Tror Na Foe
(troh- na- fway) Is a phrase in the Ewe language (the people from whom our family sprang in the southeastern corner of Ghana) which means, roughly, "to come back and retrieve something that one has lost."
The Universe Is Made of Stories
"The universe is made
of stories, not of atoms"
First meeting between cousin Lawrence Agbemabiese
and I (left) at Gare du Nord, Paris, summer, 2006
(photo, Celeste Grant)
I have always been a lover and collector of stories, ever since I was a kid. No one who knew me back then was the least bit surprised when I became a serious young actor - that's one kind of professional storyteller; nor when as an adult, I became a writer, another time-honored way to turn storytelling into one's living.

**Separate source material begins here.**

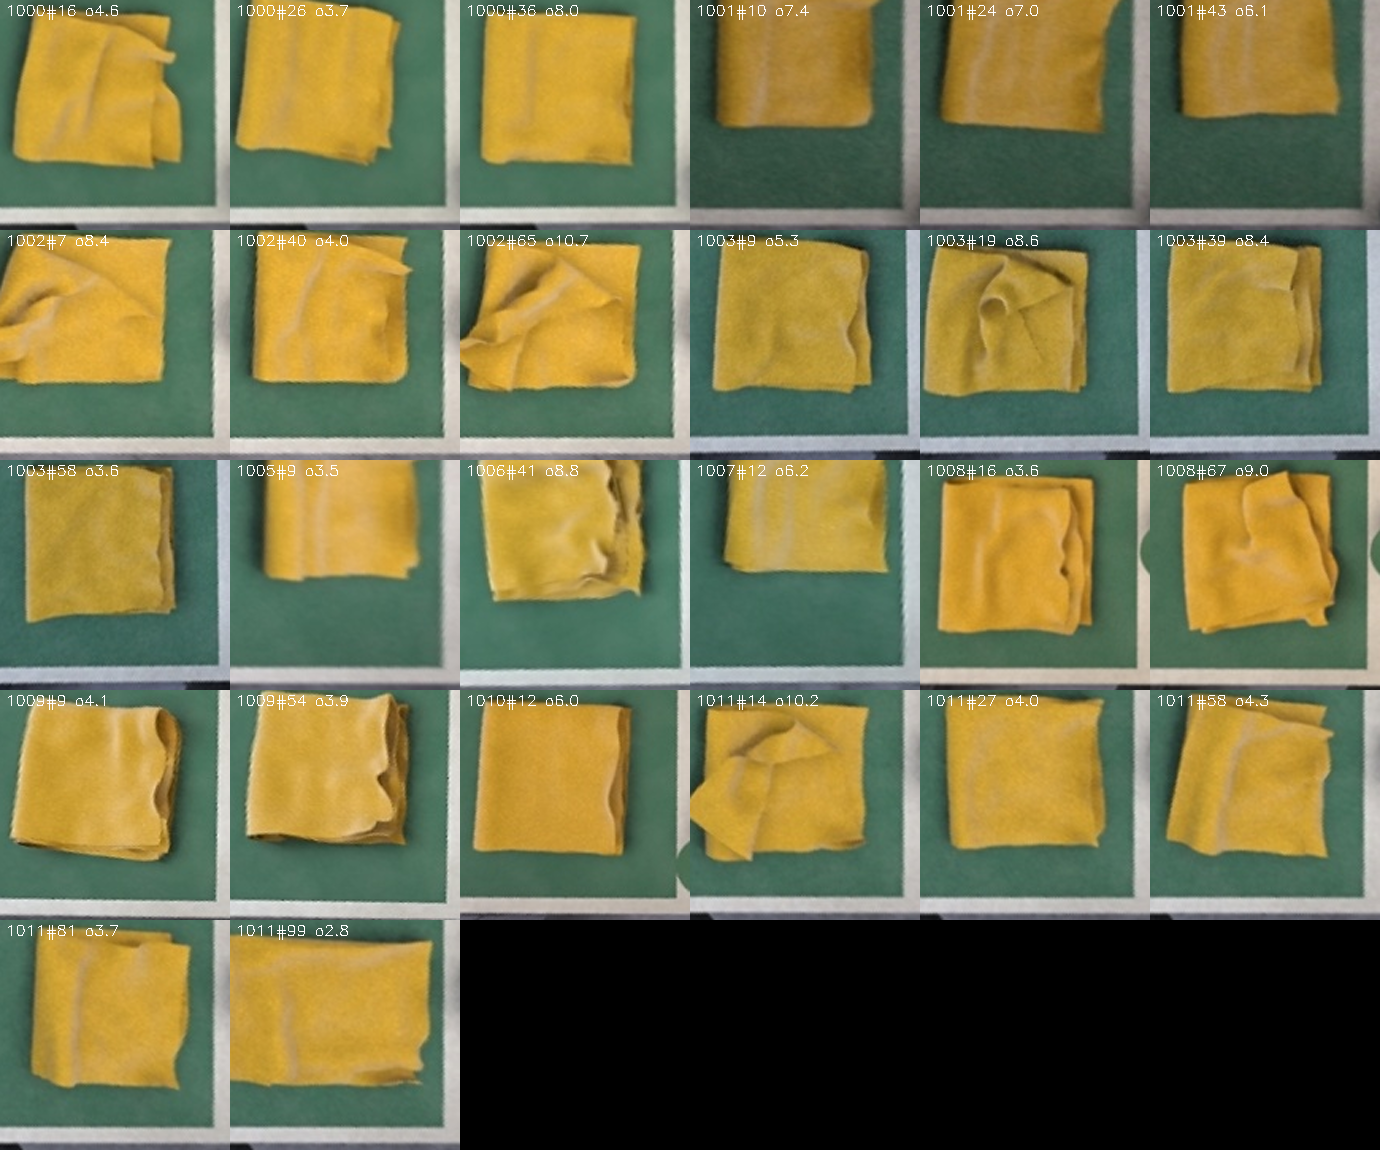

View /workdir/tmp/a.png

As a screenwriter and playwright, I've always loved the challenge of bringing other peoples' stories to life. With the creation of the brand new blog you are now reading, I relish the opportunity, for once, to share one of my own. This is the story of how my family, separated by slavery between Africa, the Americas and the Caribbean; lost to one another for over two hundred fifty years, is in the midst now of reaching out across the historical and cultural divide to reclaim itself from the Great Trans-Atlantic Lost & Found. Through a stroke of Grace and great good luck, we have found not just the specific people from which one branch of our family arose in Africa; we have found a specific family with whom we have blood ties. They're in Ghana. And I'm getting ready, as I write this, to make my first trip - the first of many, many, I'm sure. It's been an incredible journey so far, but the truth is, it's really only just beginning. And I'm inviting you to come along this journey and walk it with me.
A Longing In Our Hearts
The old folks in our family always knew that I was deeply interested in their stories - their personal reminiscences of the teens, twenties, thirties, and forties, for sure - but especially the stories that had been passed down to them from the days of slavery. The stories were full of intriguing and often edifying glimpses of these ancestors. Tales about their grit and determination in the face of the terrible reality through which they lived were always inspirational food for the mind and spirit. And every time I was able to piece together some of the details of lives yet one more generation back; then another... it felt like a huge victory. My window on the past kept getting bigger; the vision through that window a little bit clearer. But like the vast majority of other African Americans, that window on the past never let me see any farther than the shores of this country. Only rarely did the stories passed down to me give more than a tantalizing hint about our family's origins in Africa.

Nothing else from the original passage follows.